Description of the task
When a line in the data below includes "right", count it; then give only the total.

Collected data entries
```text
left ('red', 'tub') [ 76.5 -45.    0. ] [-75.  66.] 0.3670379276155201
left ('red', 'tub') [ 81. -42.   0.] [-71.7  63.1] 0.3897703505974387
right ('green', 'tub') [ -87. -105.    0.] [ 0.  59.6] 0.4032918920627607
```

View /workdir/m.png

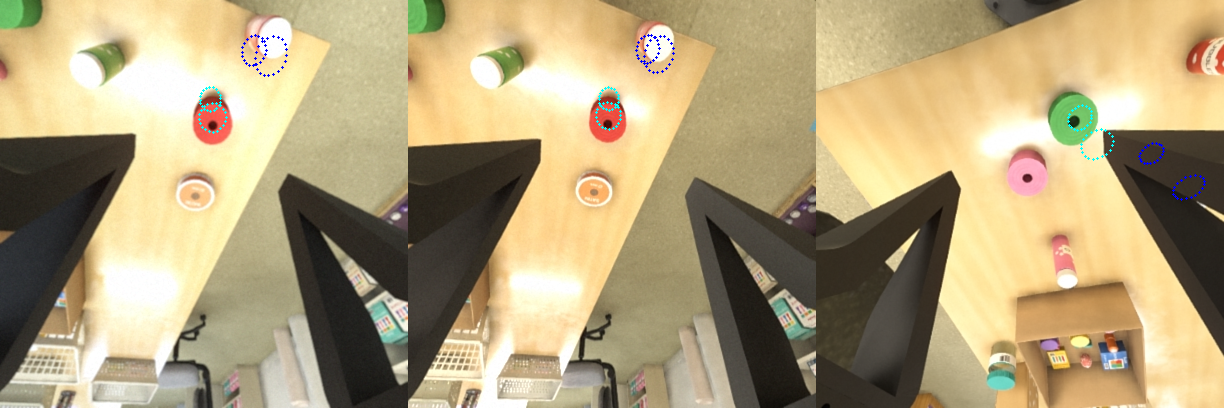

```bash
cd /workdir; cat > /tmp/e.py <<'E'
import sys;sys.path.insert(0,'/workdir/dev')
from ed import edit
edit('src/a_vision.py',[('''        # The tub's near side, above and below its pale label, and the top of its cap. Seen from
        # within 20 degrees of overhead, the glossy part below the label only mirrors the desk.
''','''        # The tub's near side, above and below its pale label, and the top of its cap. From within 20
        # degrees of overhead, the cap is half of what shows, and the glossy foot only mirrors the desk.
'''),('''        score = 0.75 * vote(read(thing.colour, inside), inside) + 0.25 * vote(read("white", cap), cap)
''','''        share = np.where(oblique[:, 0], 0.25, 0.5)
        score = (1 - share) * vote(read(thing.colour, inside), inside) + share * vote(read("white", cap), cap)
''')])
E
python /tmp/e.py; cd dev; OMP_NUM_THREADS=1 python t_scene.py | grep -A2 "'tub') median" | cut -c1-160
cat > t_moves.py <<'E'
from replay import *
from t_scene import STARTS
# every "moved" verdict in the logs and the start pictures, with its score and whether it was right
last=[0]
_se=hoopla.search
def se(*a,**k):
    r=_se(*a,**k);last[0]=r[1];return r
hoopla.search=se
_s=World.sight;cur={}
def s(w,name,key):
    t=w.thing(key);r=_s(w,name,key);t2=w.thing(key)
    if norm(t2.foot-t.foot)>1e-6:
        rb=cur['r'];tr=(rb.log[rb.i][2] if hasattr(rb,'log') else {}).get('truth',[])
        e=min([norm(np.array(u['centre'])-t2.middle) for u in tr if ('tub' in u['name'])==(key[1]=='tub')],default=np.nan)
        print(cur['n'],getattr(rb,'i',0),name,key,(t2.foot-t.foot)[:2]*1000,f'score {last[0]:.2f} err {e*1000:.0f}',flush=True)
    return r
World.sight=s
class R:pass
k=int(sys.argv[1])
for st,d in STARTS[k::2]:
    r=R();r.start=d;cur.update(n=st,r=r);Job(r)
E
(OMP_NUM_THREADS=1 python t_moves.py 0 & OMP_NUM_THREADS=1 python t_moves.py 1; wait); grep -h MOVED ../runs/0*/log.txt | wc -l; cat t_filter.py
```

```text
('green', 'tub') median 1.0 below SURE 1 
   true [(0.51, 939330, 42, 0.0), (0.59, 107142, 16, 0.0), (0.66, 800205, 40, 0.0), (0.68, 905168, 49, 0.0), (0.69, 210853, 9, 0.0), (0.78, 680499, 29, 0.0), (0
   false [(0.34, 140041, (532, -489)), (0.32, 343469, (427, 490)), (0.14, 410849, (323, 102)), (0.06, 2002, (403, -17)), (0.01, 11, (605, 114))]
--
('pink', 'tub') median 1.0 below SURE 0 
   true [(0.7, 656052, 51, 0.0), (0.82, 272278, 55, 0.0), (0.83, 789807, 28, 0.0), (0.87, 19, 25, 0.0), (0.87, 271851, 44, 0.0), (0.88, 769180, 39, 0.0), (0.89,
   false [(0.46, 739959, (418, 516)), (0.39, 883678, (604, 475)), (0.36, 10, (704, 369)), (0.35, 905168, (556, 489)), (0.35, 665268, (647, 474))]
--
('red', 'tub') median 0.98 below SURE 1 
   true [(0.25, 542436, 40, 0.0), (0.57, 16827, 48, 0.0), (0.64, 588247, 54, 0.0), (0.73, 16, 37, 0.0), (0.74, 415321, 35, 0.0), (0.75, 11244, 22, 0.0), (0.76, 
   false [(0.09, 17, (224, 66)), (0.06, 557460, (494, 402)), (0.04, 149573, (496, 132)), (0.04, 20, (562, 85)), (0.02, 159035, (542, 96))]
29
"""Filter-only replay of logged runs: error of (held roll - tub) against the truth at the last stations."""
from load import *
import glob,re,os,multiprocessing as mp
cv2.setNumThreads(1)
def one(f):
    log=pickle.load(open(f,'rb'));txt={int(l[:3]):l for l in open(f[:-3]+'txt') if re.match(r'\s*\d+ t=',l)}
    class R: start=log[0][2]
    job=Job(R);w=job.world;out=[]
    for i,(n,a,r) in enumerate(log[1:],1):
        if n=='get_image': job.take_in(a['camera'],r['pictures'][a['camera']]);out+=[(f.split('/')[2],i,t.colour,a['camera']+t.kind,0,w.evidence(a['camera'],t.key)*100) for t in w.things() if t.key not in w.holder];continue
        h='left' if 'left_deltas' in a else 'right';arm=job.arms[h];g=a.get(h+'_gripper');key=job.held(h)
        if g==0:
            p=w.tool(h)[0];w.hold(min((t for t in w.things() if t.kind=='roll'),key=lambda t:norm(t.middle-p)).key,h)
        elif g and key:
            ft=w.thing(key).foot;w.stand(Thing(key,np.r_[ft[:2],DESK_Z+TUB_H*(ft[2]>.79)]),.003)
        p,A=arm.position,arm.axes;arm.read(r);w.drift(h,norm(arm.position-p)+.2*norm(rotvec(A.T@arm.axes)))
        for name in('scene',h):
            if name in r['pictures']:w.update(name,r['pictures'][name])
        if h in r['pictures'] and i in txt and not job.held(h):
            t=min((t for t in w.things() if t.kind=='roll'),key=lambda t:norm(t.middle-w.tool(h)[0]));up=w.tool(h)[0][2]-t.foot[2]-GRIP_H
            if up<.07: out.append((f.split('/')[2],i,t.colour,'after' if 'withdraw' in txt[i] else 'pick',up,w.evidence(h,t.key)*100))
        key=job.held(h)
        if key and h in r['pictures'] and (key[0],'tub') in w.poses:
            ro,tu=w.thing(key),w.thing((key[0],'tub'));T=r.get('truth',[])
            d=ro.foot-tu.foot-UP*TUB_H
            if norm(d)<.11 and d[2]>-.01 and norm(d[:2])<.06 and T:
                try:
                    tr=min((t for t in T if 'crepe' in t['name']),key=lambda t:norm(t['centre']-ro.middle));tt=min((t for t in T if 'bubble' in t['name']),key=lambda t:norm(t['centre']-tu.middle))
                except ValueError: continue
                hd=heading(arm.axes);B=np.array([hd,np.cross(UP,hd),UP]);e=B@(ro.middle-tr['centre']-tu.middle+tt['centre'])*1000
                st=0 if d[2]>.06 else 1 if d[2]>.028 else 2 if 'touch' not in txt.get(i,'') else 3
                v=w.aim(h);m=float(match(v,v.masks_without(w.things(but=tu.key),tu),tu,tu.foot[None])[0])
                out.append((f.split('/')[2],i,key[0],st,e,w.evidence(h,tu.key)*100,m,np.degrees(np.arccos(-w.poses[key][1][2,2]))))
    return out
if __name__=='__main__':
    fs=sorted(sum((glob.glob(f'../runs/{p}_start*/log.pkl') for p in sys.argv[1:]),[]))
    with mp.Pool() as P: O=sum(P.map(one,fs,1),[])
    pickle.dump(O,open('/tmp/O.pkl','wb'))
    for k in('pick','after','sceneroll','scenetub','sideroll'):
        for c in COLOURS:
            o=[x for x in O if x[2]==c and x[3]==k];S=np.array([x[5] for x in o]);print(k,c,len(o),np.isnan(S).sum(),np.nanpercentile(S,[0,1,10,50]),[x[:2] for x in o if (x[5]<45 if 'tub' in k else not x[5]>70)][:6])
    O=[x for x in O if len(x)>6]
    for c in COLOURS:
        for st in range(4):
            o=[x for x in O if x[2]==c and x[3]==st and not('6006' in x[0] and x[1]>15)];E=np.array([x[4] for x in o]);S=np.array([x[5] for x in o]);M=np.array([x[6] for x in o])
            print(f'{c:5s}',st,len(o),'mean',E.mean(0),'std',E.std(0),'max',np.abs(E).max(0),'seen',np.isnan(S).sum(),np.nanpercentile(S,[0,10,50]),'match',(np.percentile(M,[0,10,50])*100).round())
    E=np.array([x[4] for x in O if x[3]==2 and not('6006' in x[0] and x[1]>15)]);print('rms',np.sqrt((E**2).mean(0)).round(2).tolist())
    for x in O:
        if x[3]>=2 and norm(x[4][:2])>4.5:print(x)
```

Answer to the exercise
3